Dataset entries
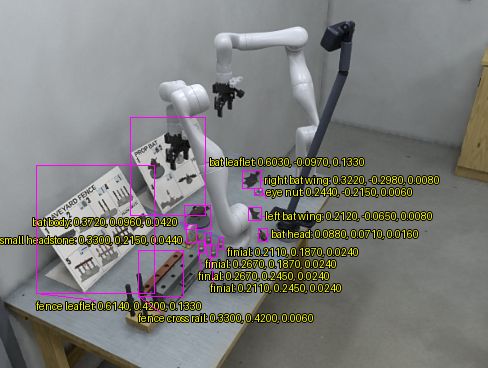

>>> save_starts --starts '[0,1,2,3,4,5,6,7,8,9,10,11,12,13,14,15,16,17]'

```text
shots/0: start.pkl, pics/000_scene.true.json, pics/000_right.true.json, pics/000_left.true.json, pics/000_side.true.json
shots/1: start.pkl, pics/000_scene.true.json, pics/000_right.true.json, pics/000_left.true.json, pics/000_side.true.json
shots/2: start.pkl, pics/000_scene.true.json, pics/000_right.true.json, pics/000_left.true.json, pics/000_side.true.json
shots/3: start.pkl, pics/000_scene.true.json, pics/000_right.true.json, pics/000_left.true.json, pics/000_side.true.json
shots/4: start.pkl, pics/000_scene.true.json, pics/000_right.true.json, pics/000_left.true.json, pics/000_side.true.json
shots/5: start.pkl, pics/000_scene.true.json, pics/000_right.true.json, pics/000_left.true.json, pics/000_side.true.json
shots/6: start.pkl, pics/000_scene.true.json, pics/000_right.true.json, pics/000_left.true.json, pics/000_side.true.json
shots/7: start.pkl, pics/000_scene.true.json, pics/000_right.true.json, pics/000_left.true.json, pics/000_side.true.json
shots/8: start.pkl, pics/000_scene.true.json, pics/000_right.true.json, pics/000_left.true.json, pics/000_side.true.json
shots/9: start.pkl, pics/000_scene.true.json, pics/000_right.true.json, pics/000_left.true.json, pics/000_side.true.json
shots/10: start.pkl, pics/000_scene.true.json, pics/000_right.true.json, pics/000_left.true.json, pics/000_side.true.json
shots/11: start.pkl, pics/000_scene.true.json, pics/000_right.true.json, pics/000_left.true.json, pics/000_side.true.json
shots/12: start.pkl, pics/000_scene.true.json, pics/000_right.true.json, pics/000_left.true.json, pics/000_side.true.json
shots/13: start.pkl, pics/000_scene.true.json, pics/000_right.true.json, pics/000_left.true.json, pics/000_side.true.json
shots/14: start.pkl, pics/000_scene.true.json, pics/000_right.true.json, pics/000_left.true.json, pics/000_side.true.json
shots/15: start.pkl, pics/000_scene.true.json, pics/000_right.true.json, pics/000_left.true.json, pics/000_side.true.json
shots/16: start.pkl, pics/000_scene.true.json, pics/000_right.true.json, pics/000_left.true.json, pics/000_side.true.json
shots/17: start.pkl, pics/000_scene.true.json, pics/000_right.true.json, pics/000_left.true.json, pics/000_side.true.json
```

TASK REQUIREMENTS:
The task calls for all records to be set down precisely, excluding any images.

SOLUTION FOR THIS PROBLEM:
>>> save_starts --starts '[0,1,2,3,4,5,6,7,8,9,10,11,12,13,14,15,16,17]'

```text
shots/0: start.pkl, pics/000_scene.true.json, pics/000_right.true.json, pics/000_left.true.json, pics/000_side.true.json
shots/1: start.pkl, pics/000_scene.true.json, pics/000_right.true.json, pics/000_left.true.json, pics/000_side.true.json
shots/2: start.pkl, pics/000_scene.true.json, pics/000_right.true.json, pics/000_left.true.json, pics/000_side.true.json
shots/3: start.pkl, pics/000_scene.true.json, pics/000_right.true.json, pics/000_left.true.json, pics/000_side.true.json
shots/4: start.pkl, pics/000_scene.true.json, pics/000_right.true.json, pics/000_left.true.json, pics/000_side.true.json
shots/5: start.pkl, pics/000_scene.true.json, pics/000_right.true.json, pics/000_left.true.json, pics/000_side.true.json
shots/6: start.pkl, pics/000_scene.true.json, pics/000_right.true.json, pics/000_left.true.json, pics/000_side.true.json
shots/7: start.pkl, pics/000_scene.true.json, pics/000_right.true.json, pics/000_left.true.json, pics/000_side.true.json
shots/8: start.pkl, pics/000_scene.true.json, pics/000_right.true.json, pics/000_left.true.json, pics/000_side.true.json
shots/9: start.pkl, pics/000_scene.true.json, pics/000_right.true.json, pics/000_left.true.json, pics/000_side.true.json
shots/10: start.pkl, pics/000_scene.true.json, pics/000_right.true.json, pics/000_left.true.json, pics/000_side.true.json
shots/11: start.pkl, pics/000_scene.true.json, pics/000_right.true.json, pics/000_left.true.json, pics/000_side.true.json
shots/12: start.pkl, pics/000_scene.true.json, pics/000_right.true.json, pics/000_left.true.json, pics/000_side.true.json
shots/13: start.pkl, pics/000_scene.true.json, pics/000_right.true.json, pics/000_left.true.json, pics/000_side.true.json
shots/14: start.pkl, pics/000_scene.true.json, pics/000_right.true.json, pics/000_left.true.json, pics/000_side.true.json
shots/15: start.pkl, pics/000_scene.true.json, pics/000_right.true.json, pics/000_left.true.json, pics/000_side.true.json
shots/16: start.pkl, pics/000_scene.true.json, pics/000_right.true.json, pics/000_left.true.json, pics/000_side.true.json
shots/17: start.pkl, pics/000_scene.true.json, pics/000_right.true.json, pics/000_left.true.json, pics/000_side.true.json
```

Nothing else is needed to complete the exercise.